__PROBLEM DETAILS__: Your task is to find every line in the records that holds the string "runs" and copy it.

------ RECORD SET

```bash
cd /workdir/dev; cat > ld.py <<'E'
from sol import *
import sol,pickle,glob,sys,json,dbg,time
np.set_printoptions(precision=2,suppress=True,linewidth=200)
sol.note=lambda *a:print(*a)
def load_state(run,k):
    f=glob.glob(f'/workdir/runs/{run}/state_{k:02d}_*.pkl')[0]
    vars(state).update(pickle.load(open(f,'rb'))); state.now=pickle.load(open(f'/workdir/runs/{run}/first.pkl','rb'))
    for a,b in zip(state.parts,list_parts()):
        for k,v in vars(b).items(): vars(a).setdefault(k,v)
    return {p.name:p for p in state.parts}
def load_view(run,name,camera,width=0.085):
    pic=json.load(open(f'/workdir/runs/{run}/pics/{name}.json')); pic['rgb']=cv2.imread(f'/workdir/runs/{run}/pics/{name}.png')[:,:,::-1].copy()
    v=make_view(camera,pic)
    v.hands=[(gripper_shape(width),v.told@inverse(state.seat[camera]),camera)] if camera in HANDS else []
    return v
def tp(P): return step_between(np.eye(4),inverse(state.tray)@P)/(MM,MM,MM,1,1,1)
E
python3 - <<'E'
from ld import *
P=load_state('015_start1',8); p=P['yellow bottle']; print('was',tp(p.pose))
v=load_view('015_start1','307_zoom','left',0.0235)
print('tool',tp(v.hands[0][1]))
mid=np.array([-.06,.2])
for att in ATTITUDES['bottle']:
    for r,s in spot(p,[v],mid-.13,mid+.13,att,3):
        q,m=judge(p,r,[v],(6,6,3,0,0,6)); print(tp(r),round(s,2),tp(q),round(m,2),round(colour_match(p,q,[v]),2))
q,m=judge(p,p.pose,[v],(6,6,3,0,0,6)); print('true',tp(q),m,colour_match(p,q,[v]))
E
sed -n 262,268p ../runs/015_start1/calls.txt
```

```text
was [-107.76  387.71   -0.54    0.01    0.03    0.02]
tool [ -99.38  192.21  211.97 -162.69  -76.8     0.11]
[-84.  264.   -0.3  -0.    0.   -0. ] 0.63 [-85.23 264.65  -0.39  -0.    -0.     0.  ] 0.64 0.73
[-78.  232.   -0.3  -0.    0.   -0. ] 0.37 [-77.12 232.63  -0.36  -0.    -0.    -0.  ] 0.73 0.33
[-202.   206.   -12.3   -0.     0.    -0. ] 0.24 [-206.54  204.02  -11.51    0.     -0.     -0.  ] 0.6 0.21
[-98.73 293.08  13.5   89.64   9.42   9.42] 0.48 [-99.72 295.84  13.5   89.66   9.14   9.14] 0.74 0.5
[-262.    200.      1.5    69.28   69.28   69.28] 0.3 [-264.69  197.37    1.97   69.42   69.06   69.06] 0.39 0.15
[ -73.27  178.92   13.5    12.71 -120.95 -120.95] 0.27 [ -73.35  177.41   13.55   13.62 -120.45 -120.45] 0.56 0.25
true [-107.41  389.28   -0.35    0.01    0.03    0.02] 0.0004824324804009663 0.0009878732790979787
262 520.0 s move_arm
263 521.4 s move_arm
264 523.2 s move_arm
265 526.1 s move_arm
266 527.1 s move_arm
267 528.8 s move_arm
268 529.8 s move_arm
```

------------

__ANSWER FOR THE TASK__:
    f=glob.glob(f'/workdir/runs/{run}/state_{k:02d}_*.pkl')[0]
    vars(state).update(pickle.load(open(f,'rb'))); state.now=pickle.load(open(f'/workdir/runs/{run}/first.pkl','rb'))
    pic=json.load(open(f'/workdir/runs/{run}/pics/{name}.json')); pic['rgb']=cv2.imread(f'/workdir/runs/{run}/pics/{name}.png')[:,:,::-1].copy()
sed -n 262,268p ../runs/015_start1/calls.txt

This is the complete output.